Ao mesmo tempo, não se pode afirmar que as tecnologias móveis são libertadoras e democráticas e que, por isso, colocarão fim à barbárie e todas as suas formas de terror. A experiência de países emergentes como o Brasil tem, cada vez mais, indicado que o projeto da democracia digital ainda está longe de concretizar-se e que, quando instalado, será disperso e profundamente contraditório. No entanto, torna-se inevitável pensar que a presença do aparelho celular nos movimentos de resistências sociais provoca transformações na relação dos ativistas com o espaço, principalmente a partir da imediaticidade da comunicação e pela interatividade que permitir a todos os envolvidos o compartilhamento de conteúdos por voz, mensagens de texto, fotos e vídeo. Assim, na medida em que se apropria do telefone celular como um dispositivo de apoio aos protestos, ocorre uma reordenação na relação dos indivíduos com o ciberespaço e, nesse contexto, não apenas dados estão em fluxo, mas também as pessoas e os objetos. Kellner, entre outros pesquisadores, nos ajuda a pensar sobre as distintas formas de opressão simbólica exercida pelas mídias, mas, ao mesmo tempo, evidencia o fato de que projetos críticos da cultura da mídia podem incentivar ações voltadas para a transformação sociopolítica: Quando as pessoas aprenderem a perceber o modo como a cultura da mídia transmite representações opressivas (...), serão capazes de manter uma distância crítica em relação às obras da mídia e assim adquirir poder sobre a cultura em que vivem. Tal aquisição de poder pode ajudar a promover um questionamento mais geral da organização da sociedade e ajudar a induzir os indivíduos a participarem de movimentos políticos radicais que lutem pela transformação social. (Kellner, 2001, p.83).

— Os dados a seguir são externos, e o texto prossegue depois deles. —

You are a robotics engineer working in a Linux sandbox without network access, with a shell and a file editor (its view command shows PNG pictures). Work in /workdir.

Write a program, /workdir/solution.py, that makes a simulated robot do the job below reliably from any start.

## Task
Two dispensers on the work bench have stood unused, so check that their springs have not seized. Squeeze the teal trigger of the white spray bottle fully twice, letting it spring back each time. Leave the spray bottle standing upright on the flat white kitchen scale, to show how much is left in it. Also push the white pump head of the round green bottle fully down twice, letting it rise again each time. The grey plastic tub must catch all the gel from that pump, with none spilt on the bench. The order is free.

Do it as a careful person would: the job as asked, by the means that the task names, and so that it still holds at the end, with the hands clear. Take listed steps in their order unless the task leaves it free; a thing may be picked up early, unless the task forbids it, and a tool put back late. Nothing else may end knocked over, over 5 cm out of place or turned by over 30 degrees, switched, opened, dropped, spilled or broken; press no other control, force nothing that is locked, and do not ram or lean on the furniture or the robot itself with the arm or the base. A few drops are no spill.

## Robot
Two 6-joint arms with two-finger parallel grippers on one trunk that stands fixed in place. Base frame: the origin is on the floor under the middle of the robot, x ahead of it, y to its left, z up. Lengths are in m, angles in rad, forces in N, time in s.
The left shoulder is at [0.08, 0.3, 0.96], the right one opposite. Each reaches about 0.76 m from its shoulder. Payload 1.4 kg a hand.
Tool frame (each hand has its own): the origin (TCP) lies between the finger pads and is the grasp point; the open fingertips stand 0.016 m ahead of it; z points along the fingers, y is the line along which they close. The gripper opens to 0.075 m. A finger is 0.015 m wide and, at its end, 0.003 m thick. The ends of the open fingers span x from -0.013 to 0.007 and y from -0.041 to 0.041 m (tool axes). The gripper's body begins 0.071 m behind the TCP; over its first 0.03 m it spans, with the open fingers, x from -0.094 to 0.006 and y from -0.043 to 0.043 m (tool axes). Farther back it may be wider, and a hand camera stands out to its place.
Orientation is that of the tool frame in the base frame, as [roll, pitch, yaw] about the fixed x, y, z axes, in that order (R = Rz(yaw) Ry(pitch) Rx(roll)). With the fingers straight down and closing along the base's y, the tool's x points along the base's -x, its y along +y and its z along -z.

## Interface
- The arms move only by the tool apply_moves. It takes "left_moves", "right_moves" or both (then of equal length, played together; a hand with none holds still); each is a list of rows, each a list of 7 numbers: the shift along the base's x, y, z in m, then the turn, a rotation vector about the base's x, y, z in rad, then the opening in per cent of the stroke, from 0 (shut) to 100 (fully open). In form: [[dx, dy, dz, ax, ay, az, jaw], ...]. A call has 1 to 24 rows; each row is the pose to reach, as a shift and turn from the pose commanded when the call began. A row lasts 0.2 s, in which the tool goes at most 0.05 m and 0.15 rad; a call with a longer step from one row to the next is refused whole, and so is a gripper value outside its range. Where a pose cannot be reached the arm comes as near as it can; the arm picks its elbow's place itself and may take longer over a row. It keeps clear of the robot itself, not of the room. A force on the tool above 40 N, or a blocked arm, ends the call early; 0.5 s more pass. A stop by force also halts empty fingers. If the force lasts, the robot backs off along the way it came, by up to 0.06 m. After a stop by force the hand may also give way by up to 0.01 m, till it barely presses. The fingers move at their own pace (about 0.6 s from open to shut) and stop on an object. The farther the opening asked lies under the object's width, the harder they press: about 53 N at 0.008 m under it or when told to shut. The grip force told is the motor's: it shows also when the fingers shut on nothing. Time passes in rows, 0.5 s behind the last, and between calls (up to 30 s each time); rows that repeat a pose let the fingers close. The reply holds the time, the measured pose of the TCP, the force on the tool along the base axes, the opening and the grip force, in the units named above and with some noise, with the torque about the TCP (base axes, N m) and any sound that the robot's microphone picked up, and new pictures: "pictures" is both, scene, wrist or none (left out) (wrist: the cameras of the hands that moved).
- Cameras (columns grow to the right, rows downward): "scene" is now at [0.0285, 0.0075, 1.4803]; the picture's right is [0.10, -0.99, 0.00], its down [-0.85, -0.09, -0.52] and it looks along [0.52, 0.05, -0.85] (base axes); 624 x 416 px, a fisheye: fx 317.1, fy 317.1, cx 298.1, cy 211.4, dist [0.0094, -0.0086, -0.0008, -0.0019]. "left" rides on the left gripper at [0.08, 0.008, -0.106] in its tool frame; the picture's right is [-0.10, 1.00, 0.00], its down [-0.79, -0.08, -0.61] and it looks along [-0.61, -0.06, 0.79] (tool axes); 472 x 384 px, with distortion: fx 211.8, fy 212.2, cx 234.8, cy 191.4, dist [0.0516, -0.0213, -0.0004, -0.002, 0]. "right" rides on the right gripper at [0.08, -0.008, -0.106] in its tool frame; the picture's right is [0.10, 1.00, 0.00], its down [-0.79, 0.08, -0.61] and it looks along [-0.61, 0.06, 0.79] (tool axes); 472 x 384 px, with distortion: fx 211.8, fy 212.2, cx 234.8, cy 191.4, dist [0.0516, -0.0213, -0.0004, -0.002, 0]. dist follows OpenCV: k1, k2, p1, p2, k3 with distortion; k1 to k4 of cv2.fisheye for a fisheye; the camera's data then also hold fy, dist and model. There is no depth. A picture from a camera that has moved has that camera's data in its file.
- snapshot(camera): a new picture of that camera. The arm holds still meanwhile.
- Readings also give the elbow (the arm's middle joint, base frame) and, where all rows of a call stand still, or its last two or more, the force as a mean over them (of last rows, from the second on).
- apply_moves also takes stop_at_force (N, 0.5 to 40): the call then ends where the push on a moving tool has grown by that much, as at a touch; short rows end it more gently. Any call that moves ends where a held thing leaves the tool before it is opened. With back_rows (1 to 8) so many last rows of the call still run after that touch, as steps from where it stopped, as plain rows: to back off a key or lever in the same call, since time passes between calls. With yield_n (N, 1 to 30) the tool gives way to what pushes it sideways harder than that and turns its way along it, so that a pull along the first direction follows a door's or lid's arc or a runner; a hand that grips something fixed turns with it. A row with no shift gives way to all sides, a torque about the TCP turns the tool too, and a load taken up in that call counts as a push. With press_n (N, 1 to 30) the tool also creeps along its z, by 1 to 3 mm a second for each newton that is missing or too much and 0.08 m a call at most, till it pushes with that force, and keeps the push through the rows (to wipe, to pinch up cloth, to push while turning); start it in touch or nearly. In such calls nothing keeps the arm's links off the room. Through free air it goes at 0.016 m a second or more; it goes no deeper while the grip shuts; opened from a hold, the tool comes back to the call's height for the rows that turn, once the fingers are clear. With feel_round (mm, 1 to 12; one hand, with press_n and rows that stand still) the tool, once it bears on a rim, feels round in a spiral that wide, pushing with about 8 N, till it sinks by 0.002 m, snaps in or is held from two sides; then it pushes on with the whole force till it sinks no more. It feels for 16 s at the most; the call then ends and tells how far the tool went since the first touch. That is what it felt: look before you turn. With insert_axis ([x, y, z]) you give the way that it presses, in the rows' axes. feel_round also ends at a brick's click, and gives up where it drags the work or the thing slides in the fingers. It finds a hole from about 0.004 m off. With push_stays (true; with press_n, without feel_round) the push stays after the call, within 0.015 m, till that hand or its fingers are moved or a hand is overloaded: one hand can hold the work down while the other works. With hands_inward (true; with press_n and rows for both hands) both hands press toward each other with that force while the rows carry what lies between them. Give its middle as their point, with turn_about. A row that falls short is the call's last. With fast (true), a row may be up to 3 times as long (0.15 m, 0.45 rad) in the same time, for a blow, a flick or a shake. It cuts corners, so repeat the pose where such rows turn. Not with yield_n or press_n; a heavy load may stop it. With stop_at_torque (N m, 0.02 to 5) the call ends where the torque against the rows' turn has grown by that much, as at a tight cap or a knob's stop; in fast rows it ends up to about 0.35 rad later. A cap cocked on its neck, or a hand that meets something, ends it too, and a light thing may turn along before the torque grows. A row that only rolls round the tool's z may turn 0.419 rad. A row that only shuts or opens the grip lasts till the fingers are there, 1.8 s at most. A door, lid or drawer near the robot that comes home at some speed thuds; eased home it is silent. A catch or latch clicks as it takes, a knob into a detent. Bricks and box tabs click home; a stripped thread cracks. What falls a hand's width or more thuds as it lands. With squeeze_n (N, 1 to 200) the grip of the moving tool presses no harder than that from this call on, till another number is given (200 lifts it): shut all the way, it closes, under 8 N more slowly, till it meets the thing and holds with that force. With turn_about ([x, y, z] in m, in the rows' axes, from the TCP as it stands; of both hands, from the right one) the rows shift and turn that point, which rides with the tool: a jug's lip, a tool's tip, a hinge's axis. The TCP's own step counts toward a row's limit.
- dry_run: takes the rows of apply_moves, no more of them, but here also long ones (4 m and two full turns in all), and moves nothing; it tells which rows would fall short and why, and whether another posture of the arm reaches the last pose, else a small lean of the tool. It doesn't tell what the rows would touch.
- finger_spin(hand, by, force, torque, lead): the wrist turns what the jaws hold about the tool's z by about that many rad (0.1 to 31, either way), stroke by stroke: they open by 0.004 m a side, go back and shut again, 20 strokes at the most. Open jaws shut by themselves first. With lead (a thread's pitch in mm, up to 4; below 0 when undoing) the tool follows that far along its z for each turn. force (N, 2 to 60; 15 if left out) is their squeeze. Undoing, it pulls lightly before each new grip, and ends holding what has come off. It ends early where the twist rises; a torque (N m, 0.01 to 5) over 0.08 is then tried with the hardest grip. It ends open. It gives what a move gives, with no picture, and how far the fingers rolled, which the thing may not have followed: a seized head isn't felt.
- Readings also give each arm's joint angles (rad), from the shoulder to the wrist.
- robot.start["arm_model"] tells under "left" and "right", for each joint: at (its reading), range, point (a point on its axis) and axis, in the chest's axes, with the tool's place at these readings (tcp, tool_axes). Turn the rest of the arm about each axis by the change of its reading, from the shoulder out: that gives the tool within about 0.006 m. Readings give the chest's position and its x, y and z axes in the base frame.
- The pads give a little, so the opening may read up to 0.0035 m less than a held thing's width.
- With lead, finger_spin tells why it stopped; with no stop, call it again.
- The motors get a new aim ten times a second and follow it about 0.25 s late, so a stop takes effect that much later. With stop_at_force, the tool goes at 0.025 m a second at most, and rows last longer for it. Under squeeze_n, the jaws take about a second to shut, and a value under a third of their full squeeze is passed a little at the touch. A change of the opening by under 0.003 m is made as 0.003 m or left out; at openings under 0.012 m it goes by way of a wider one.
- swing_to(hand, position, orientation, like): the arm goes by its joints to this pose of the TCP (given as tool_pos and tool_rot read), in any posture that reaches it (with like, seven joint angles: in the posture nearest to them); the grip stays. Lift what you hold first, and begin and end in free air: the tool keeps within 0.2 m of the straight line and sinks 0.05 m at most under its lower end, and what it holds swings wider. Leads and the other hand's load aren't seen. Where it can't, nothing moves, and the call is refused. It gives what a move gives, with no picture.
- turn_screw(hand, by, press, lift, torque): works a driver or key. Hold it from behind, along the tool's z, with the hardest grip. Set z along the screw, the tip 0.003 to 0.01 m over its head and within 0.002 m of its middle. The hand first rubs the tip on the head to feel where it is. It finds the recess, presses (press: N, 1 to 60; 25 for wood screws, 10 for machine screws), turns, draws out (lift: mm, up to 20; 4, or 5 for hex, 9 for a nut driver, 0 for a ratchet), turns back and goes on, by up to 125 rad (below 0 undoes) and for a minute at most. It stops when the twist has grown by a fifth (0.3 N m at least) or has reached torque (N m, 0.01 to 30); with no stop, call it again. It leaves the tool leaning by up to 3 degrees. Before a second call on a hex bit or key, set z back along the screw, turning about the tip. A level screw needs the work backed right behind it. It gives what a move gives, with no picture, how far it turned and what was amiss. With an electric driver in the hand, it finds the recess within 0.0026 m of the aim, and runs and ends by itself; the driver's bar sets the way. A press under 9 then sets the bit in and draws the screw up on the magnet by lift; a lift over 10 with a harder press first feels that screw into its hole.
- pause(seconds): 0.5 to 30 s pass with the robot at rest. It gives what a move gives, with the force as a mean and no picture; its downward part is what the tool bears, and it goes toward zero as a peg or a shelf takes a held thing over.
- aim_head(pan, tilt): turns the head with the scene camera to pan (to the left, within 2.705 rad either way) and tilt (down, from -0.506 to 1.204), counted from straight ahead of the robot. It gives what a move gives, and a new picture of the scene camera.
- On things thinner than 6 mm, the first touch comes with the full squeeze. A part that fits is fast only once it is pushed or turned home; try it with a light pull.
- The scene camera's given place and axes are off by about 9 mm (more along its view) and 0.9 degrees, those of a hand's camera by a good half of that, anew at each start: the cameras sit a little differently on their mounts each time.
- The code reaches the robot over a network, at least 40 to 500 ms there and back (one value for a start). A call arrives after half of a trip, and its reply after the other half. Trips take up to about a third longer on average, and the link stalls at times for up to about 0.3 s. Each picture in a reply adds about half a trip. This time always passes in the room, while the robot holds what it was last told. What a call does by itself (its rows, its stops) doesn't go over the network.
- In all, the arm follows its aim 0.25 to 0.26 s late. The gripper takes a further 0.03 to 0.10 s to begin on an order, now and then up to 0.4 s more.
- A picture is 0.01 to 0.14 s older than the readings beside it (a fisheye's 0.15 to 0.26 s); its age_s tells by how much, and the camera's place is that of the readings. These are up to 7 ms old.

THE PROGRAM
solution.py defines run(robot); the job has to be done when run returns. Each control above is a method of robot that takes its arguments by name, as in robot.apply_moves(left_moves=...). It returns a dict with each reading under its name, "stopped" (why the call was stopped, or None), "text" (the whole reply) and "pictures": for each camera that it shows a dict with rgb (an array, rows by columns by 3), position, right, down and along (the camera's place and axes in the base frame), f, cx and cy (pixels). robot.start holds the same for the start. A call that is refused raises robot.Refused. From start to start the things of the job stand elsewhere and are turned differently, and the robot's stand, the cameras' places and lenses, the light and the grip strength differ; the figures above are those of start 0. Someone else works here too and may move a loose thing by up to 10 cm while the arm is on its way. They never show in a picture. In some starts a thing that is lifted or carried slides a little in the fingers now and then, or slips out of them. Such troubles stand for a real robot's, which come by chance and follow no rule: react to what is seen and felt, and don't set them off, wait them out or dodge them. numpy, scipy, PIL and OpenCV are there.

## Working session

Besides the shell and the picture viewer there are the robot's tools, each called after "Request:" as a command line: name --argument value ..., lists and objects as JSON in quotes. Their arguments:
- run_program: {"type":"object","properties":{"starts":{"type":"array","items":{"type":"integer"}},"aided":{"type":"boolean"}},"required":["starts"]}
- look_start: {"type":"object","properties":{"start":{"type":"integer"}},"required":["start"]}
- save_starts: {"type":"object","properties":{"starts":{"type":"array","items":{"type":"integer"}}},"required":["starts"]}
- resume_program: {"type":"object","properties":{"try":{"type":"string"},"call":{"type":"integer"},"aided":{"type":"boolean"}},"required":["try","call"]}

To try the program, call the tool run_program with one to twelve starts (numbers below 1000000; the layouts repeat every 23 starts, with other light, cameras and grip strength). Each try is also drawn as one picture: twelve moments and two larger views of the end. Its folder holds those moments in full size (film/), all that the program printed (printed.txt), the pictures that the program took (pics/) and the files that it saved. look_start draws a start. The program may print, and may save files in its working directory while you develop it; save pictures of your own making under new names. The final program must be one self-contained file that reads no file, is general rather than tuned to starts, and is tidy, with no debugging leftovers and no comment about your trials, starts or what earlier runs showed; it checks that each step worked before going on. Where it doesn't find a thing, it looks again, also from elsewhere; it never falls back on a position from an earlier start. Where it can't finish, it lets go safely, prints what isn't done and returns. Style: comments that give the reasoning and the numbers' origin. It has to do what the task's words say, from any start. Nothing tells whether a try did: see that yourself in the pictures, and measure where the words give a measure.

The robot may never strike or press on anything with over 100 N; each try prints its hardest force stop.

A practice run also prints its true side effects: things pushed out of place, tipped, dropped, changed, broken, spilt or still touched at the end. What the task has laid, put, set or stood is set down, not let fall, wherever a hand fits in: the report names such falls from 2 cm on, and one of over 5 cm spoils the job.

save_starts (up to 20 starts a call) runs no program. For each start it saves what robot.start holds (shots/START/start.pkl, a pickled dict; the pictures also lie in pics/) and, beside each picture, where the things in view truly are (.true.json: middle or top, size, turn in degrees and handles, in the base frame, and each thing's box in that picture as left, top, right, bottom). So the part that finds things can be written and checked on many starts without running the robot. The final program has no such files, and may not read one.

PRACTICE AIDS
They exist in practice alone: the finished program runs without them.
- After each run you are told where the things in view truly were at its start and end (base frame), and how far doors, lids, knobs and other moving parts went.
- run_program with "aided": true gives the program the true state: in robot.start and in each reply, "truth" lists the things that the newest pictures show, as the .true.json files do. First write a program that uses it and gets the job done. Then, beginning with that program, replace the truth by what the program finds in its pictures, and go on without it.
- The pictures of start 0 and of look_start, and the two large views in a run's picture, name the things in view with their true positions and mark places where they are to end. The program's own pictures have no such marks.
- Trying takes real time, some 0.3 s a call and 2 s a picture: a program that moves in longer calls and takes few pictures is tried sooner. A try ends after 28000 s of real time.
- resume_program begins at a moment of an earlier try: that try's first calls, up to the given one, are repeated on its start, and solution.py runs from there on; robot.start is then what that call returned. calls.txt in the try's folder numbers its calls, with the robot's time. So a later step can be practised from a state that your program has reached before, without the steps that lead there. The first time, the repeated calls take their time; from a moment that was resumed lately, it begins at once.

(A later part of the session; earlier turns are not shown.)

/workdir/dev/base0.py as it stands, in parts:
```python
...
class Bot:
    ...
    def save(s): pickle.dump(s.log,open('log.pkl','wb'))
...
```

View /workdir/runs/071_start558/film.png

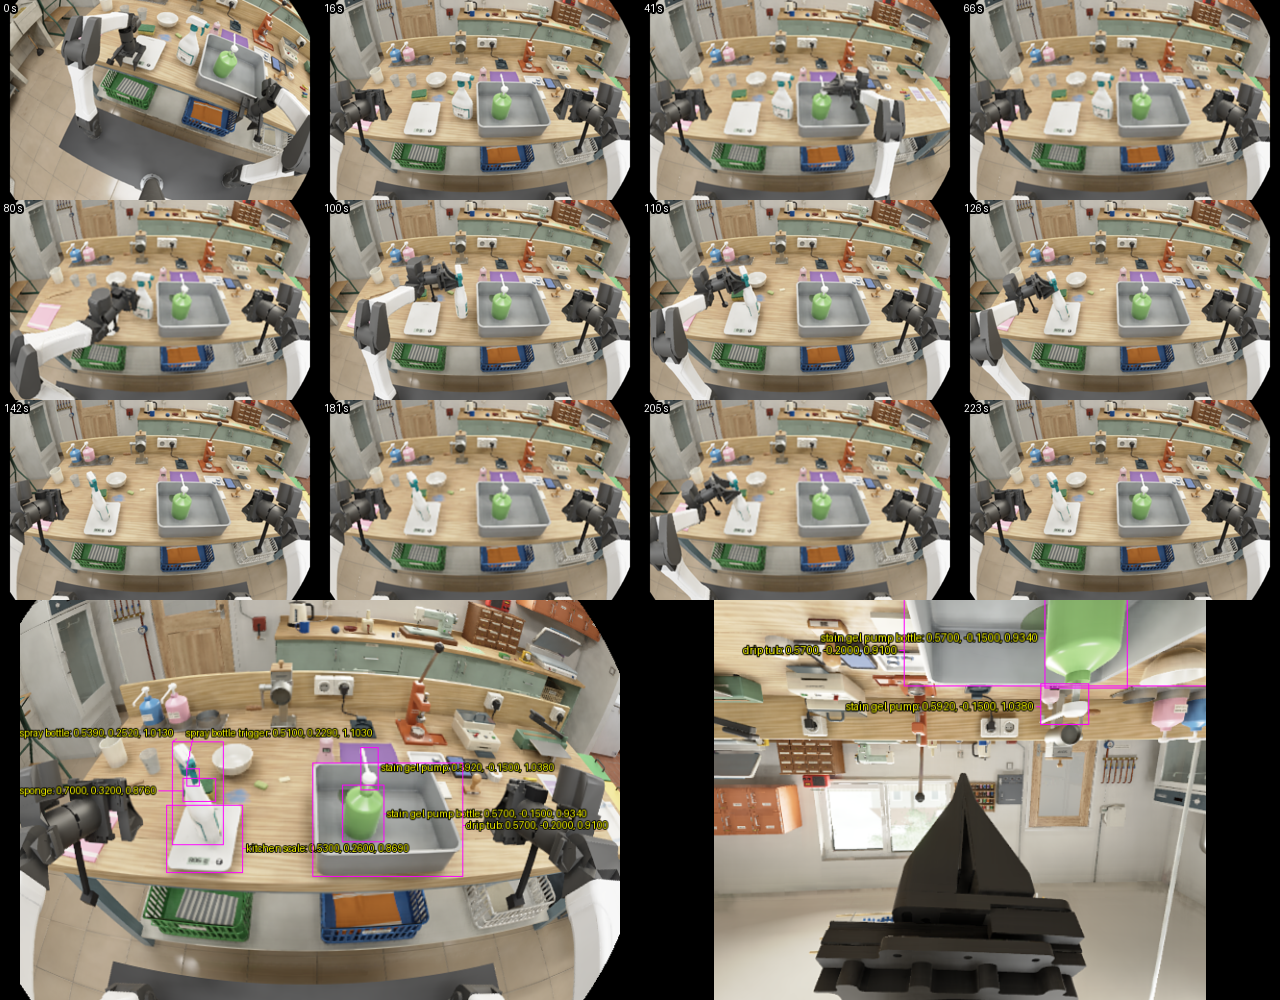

A arena virtual pode, como mostram os exemplos de ativismo transmídia aqui analisados, constituir-se em espaço fértil para que contrapoderes possam germinar. 5 Em Francês, o radical “sous”, significa “embaixo”. A expressão sousveillance refere-se às possibilidades de registro que as tecnologias portáteis pessoais oferecem ao usuário, dando a ele oportunidade de “vigiar de baixo”, isto é, agir em resistência ao poder.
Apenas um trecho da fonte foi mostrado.